Прокурор Крыма Наталья Поклонская, оторвавшаяся ненадолго от охоты за мыслепреступниками, чтобы выйти на «Бессмертный полк» с иконой царя-страстотерпца, ни к ней, ни к Великой отечественной отношения не имеющего, — тоже попадает в цель. И псевдоисторик из «Антимайдана» Николай Стариков, еще в прошлом году почувствовавший опасность «Бессмертного полка» для нового провластного мифа — он тогда писал: «Вместо того, чтобы праздновать силу русского оружия, несгибаемого духа нашего народа, силу народного единения в деле достижения общей победы, вы отмечаете… погибших на этой войне. Они становятся центральным местом праздника», вот ведь преступление, да? — а в этом прибежавший на акцию с портретом маршала Рокоссовского, каковой маршал никаким боком псевдоисторику не родич, — отрабатывает на отлично. Они — наощупь, интуитивно находят способы живую память вернуть в то гетто, где все, от Рюрика до Жукова, приближали торжество нынешнего лидера нации. В липкий ком, который лишний раз не тронешь, превратить живую историю и спрятать в лакированный сундучок. Где нет ничего своего, все — государственное, где нет граждан, и люди — тоже государственная собственность. Кстати, юноша, притащившийся на лондонский «Бессмертный полк» с портретом Сталина, откровенно признается, что идея ему пришла в голову после чтения трудов Старикова.

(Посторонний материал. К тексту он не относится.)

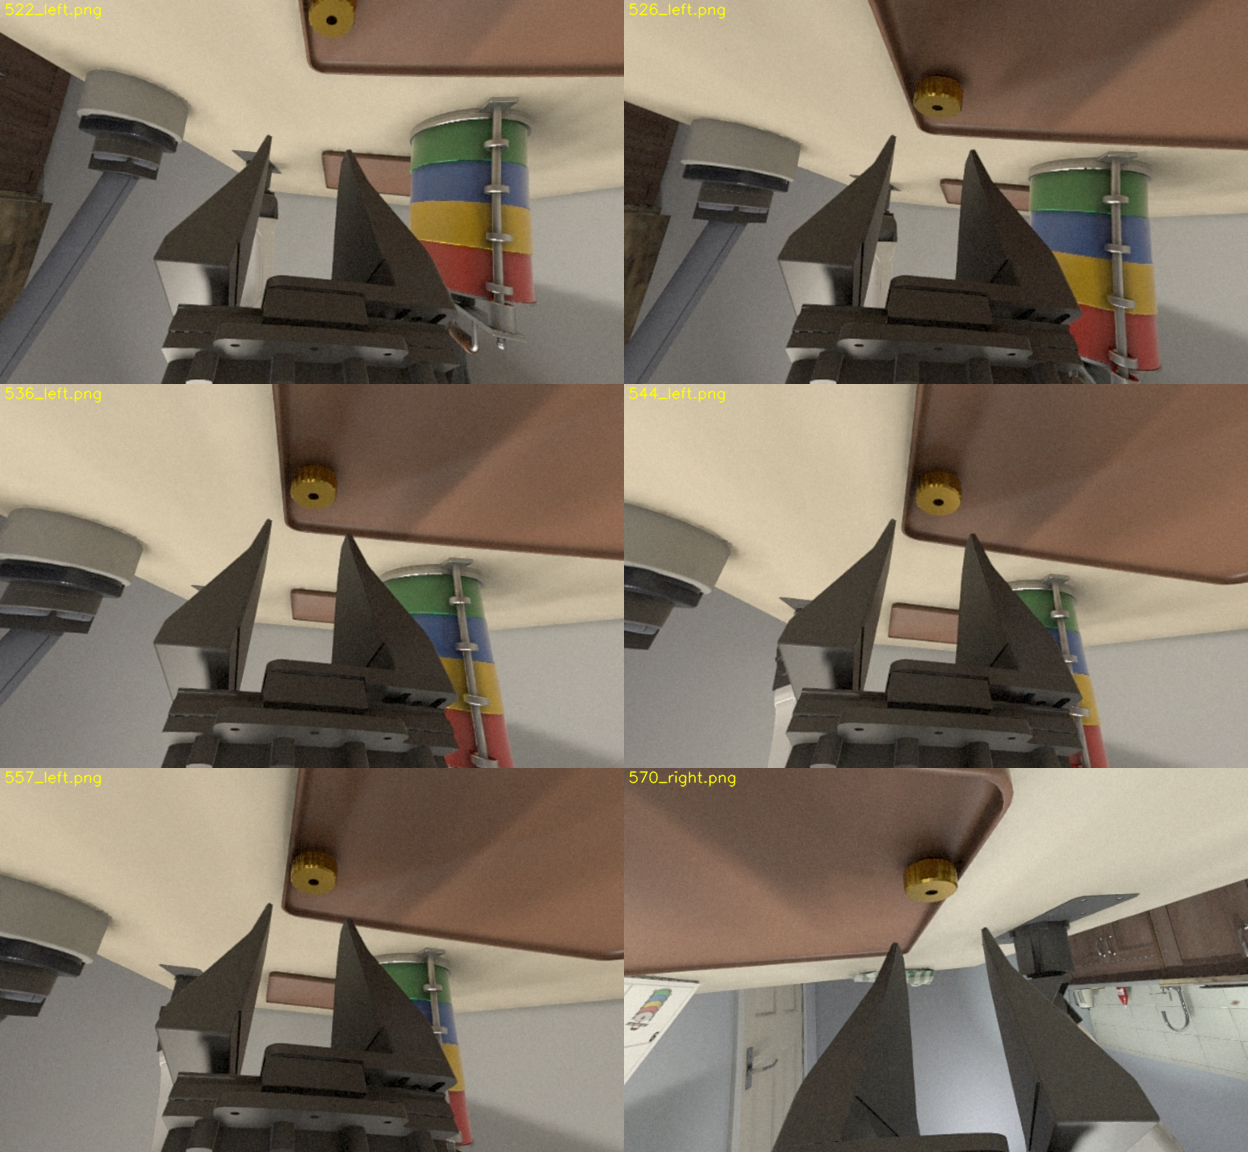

Куда честнее профессиональный хулитель киевской хунты Вячеслав Никонов, несший портрет дедушки — наркома Молотова. Во-первых, внуку дедушку любить не запретишь, а во-вторых, разве не с бумажки, которую подмахнул нарком, началась Вторая мировая? Тоже, получается, в некотором роде ветеран.
Память — это ведь всегда отступление: шагнуть назад, посмотреть на тех, кто до нас жил, и потом уже, подумав, снова идти вперед. На пути памяти сегодня — чекистский заградотряд, прокуроры и негодяи с чужими портретами. Историю в панамский офшор не выведешь, но украсть — задача вполне достижимая. Вот они и крадут.
Совсем не обязательно, конечно, ходить по улице с портретом погибшего деда. Дело личное. А дело общее — не дать заградотряду превратить это личное дело в продолжение военного парада. Вот, значит, у нас, мотострелки, вот десантники, вот танки, а вот покойники. Прокуроры с иконами и агитаторы с портретами маршалов, они ведь ровно это и говорят: «Ничего личного!» Давайте не будем им верить.